Assalamu’alaikum, Ci…
Maaf atas sikapku tadi sore ke kamu. Aku tahu aku terlalu berlebihan, namun ketahuilah pula, rasa yang ada pada seorang manusia terkadang bisa menjadi duri yang mampu menikam kapan pun jika kita salah menempatkan rasa tersebut. Aku tahu aku telah salah menjatuhkan hati, bukan karena kamu, tapi karena aku tidak bisa menjaga izahku sebagai seorang Muslim yang seharusnya menjaga jarak dengan yang bukan kekasih halal. Namun, kerap kali aku tak mampu mengendalikannya hingga rasa itu menjadi liar dan menjadi duri yang alhasil tadi sore menikam hatiku.

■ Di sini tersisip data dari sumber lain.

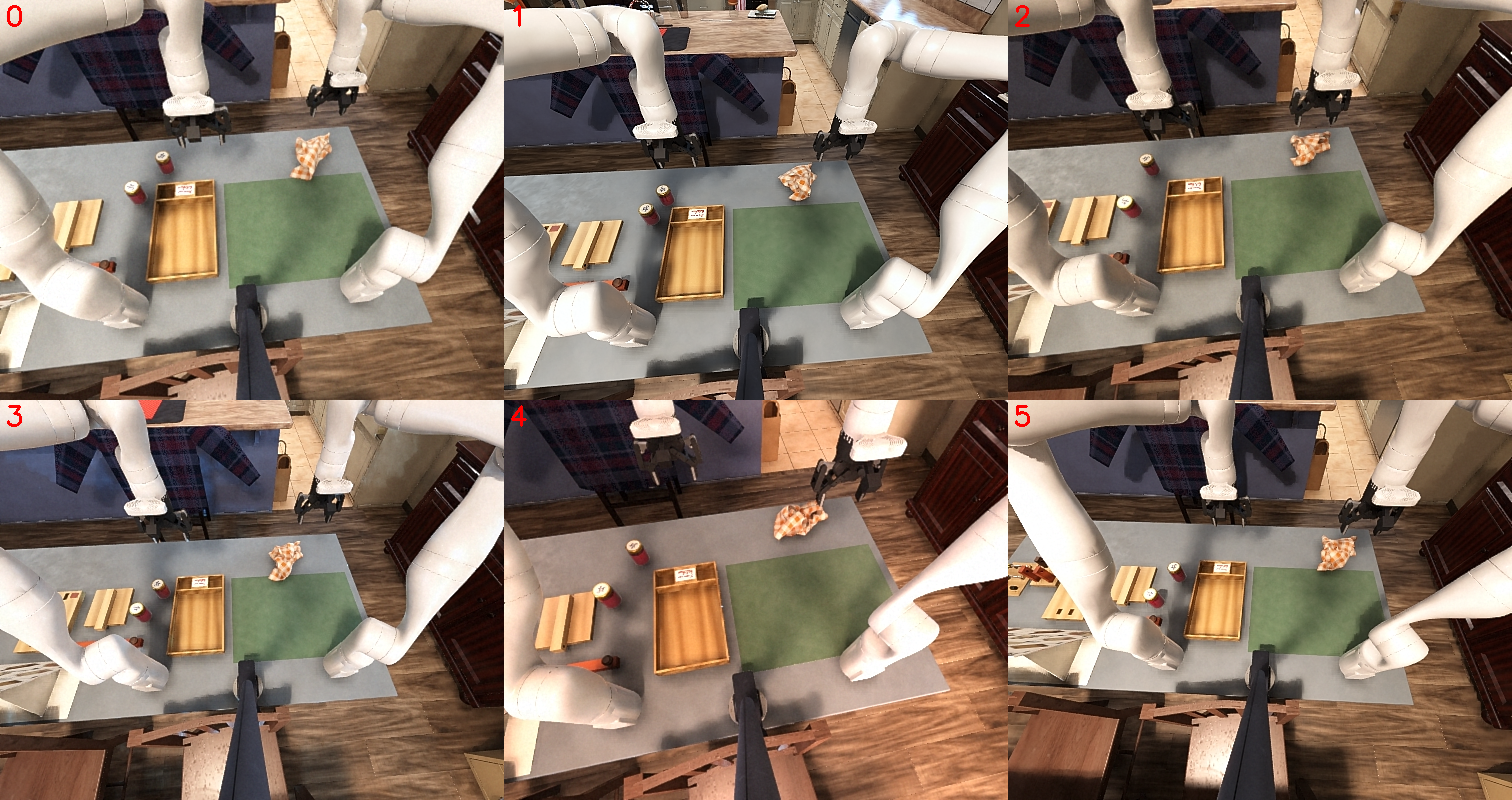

Aku tahu itu perih, tapi bukankah janji Allah, sesudah kesulitan ada kemudahan? Ya, setelah gelap ada cahaya. Aku menganggap kejadian tadi sebagai terguran dari Allah atas kesalahanku.Aku kini tersadar kembali. Terimakasih banyak, Ci, sudah membuatku belajar banyak. Mengajariku untuk dapat kembali istiqamah di jalan-Nya, istiqamah menjaga hati hingga nanti waktunya tiba. Hingga waktu Dia mempertemukan kekasih pilihan-Nya denganku.

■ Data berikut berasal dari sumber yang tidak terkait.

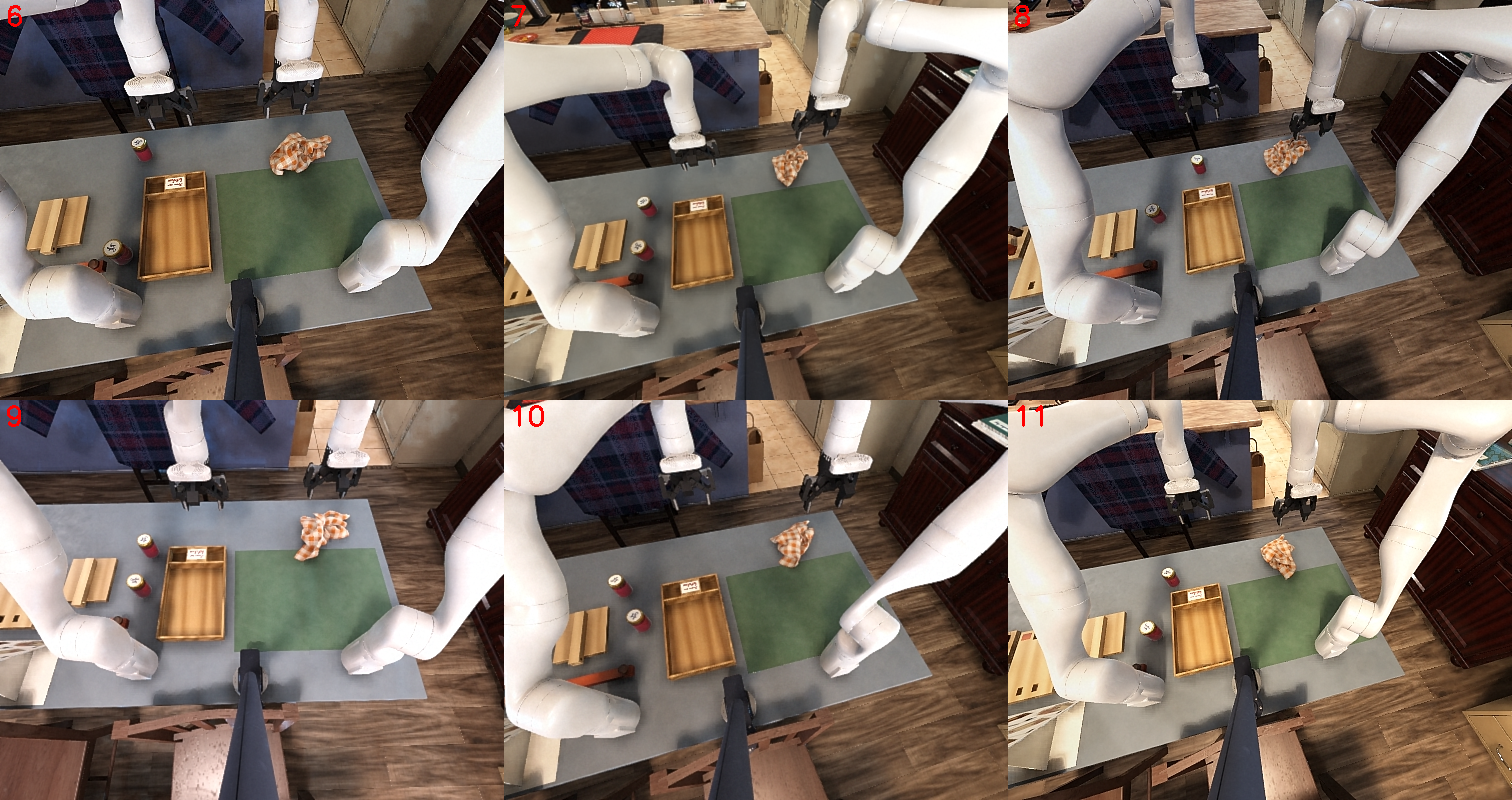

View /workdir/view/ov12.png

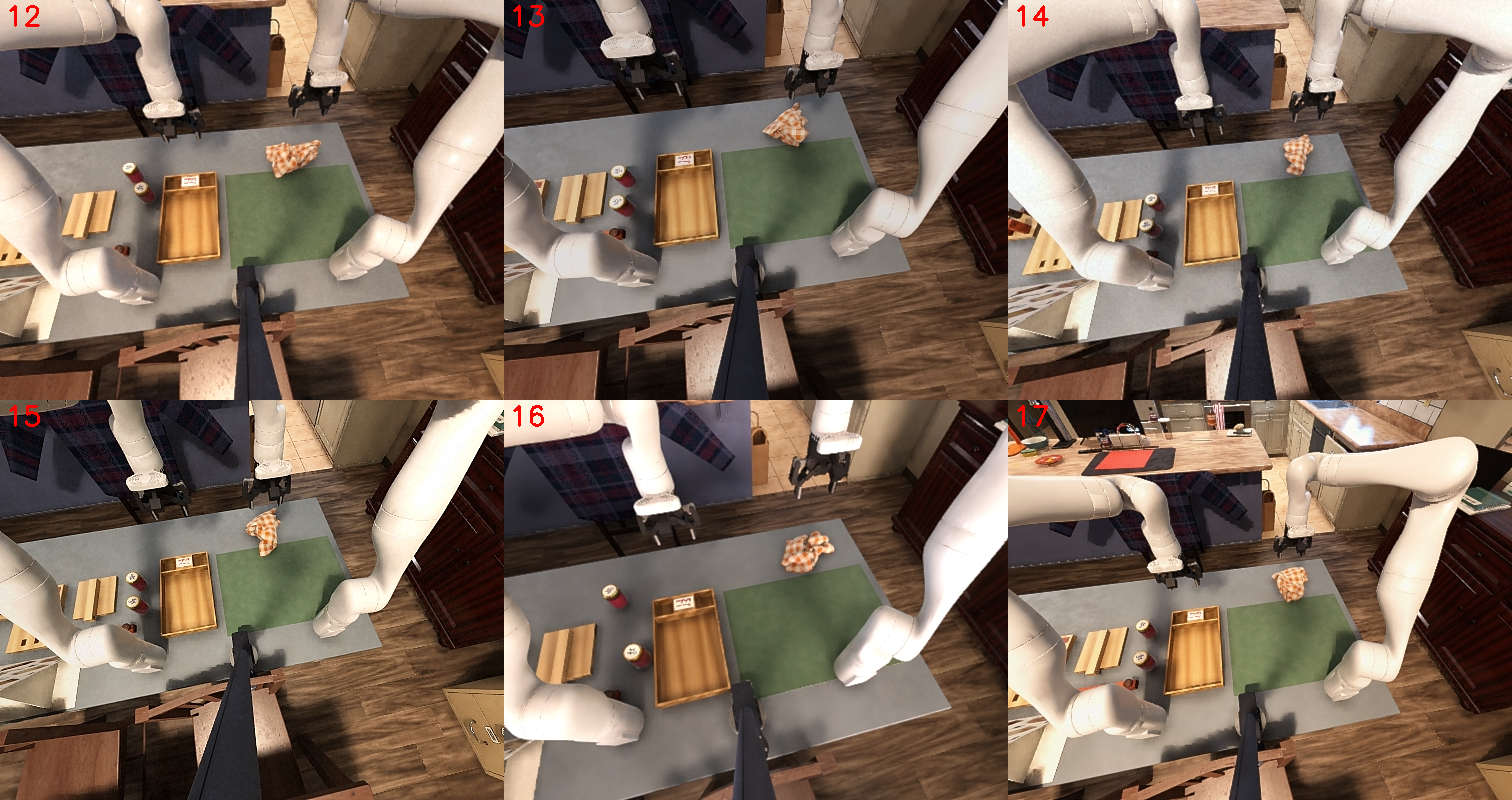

Harapku, kamu pun demikian. Mungkin saat ini, kamu bahagia bersama kekasih yang belum tentu jodohmu, namun ketahuilah: itu salah. Wanita yang baik adalah untuk lelaki yang baik pula. Dan untuk mendapatkan yang terbaik tidak mungkin dapat ditemukan melalui pacaran, melainkan dalam kesabaran memantaskan diri di hadapan-Nya dan menerima segala ketentuan-Nya.
Semoga kamu dapat menyadarinya dan dapat kembali kejalan-Nya sebagai wanita Muslimah yang dapat menjaga izah dari yang bukan muhrimnya. InsyaAllah, keistiqamahanmu akan dibalas dengan yang terbaik dari Allah. Fokuslah memantaskan diri dan jadilah wanita Muslimah seutuhnya.
Sekali lagi, terima kasih, Ci. Wassalamu’alaikum…
Ikbal Prasetya
***
Plak! Bobi teman satu kampusku sekonyong-konyok menjitak kepalaku halus, tanda persahabatan. Membuyarkan lamunanku akan cerita masa lalu bersama Suci yang telah jauh kutinggalkan.“Woi, Bang Ikbal, bengong aja. Mikirinapa sih?” tanya Bobi dengan suara paraunya yang khas.
“Ah elu, Bob. Ngagetin aja. Kalau gue jantungan, mau tanggung jawab?” tegurku kesal. “Baru balik lu? Kok baru keliatan?”
“Iya nih, balik bareng yuk,daripada lu bengong nggak jelas di sini sendirian. Lagian ujan juga udah reda, kalau nanti-nanti ujan lagi baru tau rasa.” ajak Bobi mengajakku pulang ke indekos kami yang berada satu atap. Bahkan ucapan Bobi barusan membuatku sadar, lamunanku akan kisah masa lalu tadi membuatku tidak engah kalau hujan telah reda.
“Oke, jadilah, Bob. Ayo balik…” Aku dan Bobi langsung bergegas meninggalkan halte kampus menuju indekos kami.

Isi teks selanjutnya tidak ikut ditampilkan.